Cause legittime di prelazione: solo la legge, con valutazione assiologica, può incidere sui valori espressi dalla regola della par condicio creditorum

Le cause legittime di prelazione costituiscono eccezioni alla regola generale, enunciata dall’art. 2741 cod. civ., per la quale i creditori hanno uguale diritto di essere soddisfatti sui beni del debitore, accordando preferenza a quei crediti che, in ragione della causa o delle qualità del titolare, esigano una tutela particolare.
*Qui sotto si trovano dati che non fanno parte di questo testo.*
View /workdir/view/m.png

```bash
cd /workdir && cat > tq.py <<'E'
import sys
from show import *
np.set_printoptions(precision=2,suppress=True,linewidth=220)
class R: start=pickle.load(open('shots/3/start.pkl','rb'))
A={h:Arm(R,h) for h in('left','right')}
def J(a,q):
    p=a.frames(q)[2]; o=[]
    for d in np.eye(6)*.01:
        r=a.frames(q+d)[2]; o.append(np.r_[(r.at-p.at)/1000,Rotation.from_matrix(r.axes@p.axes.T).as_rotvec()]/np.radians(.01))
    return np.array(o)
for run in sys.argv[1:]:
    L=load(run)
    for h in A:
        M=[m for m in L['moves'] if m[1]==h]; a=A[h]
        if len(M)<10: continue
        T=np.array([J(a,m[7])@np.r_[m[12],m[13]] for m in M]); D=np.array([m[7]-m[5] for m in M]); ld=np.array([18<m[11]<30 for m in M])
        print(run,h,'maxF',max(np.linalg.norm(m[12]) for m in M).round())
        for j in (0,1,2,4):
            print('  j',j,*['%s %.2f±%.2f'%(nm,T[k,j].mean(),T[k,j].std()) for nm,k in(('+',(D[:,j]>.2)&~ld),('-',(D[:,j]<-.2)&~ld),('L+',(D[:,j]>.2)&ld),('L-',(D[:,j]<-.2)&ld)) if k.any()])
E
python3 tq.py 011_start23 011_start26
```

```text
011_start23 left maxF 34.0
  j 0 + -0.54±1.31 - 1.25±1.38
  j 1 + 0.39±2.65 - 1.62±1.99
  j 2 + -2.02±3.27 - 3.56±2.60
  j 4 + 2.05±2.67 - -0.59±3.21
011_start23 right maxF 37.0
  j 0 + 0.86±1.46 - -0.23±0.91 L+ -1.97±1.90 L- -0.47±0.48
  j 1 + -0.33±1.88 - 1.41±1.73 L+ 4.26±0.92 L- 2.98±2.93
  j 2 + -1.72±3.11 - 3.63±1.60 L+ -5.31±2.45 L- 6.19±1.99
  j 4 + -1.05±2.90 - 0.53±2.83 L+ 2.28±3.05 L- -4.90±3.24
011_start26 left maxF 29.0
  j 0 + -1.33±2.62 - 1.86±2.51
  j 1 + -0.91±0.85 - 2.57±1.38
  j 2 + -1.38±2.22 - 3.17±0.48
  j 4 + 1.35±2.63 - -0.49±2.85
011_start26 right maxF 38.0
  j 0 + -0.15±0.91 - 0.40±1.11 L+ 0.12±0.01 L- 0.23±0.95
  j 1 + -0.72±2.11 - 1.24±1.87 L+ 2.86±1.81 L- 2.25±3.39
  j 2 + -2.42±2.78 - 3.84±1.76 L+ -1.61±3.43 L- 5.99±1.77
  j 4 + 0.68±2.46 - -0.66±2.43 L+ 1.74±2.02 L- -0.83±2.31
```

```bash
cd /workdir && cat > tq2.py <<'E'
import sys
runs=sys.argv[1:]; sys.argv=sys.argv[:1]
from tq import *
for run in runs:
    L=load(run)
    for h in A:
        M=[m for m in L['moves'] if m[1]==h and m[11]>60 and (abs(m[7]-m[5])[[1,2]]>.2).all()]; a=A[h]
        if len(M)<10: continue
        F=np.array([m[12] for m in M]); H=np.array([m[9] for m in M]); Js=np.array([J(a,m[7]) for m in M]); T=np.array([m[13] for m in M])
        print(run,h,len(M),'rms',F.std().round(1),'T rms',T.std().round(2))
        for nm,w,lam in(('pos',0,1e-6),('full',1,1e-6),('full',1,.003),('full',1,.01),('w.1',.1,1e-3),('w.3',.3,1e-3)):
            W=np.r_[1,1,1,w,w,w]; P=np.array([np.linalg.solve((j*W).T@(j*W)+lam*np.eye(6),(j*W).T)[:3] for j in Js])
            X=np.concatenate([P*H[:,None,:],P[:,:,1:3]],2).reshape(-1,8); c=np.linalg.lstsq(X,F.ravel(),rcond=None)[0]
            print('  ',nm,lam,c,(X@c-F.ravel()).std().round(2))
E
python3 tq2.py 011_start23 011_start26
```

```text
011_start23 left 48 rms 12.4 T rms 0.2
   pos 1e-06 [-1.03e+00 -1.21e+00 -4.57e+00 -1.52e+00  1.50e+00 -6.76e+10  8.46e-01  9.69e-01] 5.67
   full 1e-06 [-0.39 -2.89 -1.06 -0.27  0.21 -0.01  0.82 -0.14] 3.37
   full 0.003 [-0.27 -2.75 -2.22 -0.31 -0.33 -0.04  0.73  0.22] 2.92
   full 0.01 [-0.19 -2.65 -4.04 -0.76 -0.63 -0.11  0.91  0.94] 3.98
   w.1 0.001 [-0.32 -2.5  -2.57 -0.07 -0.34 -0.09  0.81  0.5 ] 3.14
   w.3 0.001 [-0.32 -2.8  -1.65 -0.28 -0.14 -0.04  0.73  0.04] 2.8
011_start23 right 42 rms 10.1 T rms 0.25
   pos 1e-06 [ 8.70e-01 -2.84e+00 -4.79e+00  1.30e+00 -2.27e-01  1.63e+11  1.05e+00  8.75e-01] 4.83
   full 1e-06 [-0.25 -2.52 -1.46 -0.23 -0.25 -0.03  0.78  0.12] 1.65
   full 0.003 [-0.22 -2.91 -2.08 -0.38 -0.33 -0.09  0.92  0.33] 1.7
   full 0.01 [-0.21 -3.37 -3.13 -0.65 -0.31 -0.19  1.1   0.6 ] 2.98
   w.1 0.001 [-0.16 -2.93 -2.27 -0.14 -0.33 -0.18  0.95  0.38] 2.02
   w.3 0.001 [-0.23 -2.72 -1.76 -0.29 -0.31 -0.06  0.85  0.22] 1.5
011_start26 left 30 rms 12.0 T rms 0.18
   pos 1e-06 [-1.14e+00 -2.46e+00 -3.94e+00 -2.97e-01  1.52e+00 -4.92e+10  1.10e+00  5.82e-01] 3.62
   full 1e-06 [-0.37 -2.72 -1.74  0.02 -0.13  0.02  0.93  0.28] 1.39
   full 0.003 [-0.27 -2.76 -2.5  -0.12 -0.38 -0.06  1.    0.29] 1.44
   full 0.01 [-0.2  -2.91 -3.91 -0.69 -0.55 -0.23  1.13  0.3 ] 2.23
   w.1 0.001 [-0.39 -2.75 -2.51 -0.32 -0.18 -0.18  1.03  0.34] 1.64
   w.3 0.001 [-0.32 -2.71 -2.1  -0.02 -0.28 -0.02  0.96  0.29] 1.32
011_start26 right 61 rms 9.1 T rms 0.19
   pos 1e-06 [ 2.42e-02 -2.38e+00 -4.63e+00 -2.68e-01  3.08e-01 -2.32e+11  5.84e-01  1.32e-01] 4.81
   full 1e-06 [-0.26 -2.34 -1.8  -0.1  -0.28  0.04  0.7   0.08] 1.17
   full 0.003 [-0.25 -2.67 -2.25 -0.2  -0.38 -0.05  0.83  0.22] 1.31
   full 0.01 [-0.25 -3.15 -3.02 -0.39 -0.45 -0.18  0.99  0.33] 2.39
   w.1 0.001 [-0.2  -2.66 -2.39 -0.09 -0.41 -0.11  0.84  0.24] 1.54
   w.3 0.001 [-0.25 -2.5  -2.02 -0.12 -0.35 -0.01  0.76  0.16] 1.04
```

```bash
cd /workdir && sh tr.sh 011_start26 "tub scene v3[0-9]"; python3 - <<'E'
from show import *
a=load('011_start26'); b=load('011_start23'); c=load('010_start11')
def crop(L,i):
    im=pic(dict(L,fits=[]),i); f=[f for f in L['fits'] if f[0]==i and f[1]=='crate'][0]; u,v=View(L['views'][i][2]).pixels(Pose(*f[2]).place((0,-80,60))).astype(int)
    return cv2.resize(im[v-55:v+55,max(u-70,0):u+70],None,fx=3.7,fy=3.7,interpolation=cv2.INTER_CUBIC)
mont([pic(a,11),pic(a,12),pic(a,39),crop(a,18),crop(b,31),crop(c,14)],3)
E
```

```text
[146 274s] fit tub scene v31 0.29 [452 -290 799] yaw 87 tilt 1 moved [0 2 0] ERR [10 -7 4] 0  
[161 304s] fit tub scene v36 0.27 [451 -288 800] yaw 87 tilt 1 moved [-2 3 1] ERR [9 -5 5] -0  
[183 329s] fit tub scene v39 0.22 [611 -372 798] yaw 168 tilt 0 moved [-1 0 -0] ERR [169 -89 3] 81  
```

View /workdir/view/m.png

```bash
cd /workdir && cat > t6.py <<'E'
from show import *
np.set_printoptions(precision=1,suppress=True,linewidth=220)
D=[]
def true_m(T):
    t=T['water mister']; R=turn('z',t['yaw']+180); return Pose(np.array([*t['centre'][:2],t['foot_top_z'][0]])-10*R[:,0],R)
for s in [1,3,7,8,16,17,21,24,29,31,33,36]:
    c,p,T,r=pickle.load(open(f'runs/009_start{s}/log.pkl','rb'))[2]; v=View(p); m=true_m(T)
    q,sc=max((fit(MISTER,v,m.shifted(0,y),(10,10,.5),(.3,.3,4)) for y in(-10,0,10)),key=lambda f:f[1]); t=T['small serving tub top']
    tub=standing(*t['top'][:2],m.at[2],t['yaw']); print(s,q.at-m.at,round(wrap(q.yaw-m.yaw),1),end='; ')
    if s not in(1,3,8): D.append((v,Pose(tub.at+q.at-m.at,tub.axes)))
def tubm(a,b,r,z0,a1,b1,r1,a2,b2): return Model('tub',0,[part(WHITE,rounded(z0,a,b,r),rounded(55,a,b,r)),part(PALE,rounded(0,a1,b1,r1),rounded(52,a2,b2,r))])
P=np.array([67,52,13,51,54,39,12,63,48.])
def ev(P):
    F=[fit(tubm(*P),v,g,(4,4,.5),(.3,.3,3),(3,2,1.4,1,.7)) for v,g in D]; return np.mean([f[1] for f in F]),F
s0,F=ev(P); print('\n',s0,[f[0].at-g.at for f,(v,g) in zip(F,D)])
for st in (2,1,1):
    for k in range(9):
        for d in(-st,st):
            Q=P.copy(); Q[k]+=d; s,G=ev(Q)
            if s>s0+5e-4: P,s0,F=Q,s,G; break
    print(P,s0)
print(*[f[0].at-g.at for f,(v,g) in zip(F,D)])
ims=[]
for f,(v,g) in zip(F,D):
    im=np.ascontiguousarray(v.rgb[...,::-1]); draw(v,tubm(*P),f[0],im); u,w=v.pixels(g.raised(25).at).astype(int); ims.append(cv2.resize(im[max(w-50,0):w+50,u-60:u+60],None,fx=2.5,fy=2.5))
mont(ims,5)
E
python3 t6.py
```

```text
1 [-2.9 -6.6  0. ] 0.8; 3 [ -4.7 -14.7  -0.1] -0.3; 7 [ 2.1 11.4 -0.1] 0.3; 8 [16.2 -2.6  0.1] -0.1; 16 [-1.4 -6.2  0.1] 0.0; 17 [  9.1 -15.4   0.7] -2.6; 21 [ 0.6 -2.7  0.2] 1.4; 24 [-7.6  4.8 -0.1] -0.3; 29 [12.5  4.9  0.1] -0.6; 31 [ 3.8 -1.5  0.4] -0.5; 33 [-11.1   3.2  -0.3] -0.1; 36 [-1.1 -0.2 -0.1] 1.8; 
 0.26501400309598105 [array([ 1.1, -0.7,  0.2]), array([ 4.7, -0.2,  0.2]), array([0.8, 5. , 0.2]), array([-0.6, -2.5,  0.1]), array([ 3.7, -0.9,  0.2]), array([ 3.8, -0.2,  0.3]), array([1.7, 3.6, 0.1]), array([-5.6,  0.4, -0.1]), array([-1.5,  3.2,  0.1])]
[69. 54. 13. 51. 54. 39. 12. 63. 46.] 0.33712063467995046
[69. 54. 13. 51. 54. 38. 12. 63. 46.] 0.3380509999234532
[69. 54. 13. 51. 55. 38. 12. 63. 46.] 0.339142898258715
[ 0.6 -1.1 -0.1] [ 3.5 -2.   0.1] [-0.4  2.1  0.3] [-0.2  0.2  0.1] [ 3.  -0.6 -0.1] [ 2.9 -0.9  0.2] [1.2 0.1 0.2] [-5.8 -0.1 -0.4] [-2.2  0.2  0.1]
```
L’efficienza di un sistema siffatto è garantita dall’equilibrio tra la regola della parità dei creditori e l’eccezione del regime preferenziale, giacché l’indiscriminata proliferazione dei privilegi potrebbe vanificare la stessa funzionalità del trattamento privilegiato.

A presidio di tale meccanismo, è posto il principio di legalità, in forza del quale solo la legge può incidere, in base ad una nuova valutazione assiologica, sull’ordine di valori espresso dalla regola della par condicio creditorum, selezionando le cause del credito che, ai sensi dell’art. 2745 cod. civ., rappresentino la ragione giustificatrice della creazione di nuovi privilegi.

Ciò posto, poiché non è possibile individuare una ratio che trascenda ed unifichi le figure di privilegio previste nell’ordinamento, la Corte non può sindacare una disposizione, che, istituendo il privilegio, accordi protezione ad un determinato interesse, sul presupposto che la stessa disciplina non tuteli un interesse di uguale o più rilevante valore, ma deve limitarsi a verificare la mancata inclusione in essa di fattispecie omogenee a quelle cui la causa di prelazione è riferita e, dunque, a compiere un’estensione logicamente necessitata.

Occorre, altresì, considerare che il privilegio esprime una nozione relazionale perché, quale criterio di preferenza, pone in comparazione il credito preferito e quello sacrificato.

Per tale ragione, esso va riguardato tenendo conto delle norme che regolano i rapporti tra i crediti che ne sono muniti, ossia della loro graduazione, sicché l’attribuzione del rango privilegiato ad un credito non può essere disgiunta dalla sua collocazione nell’ordine dei privilegi, la quale involge, a propria volta, valutazioni necessariamente rimesse alla discrezionalità del legislatore.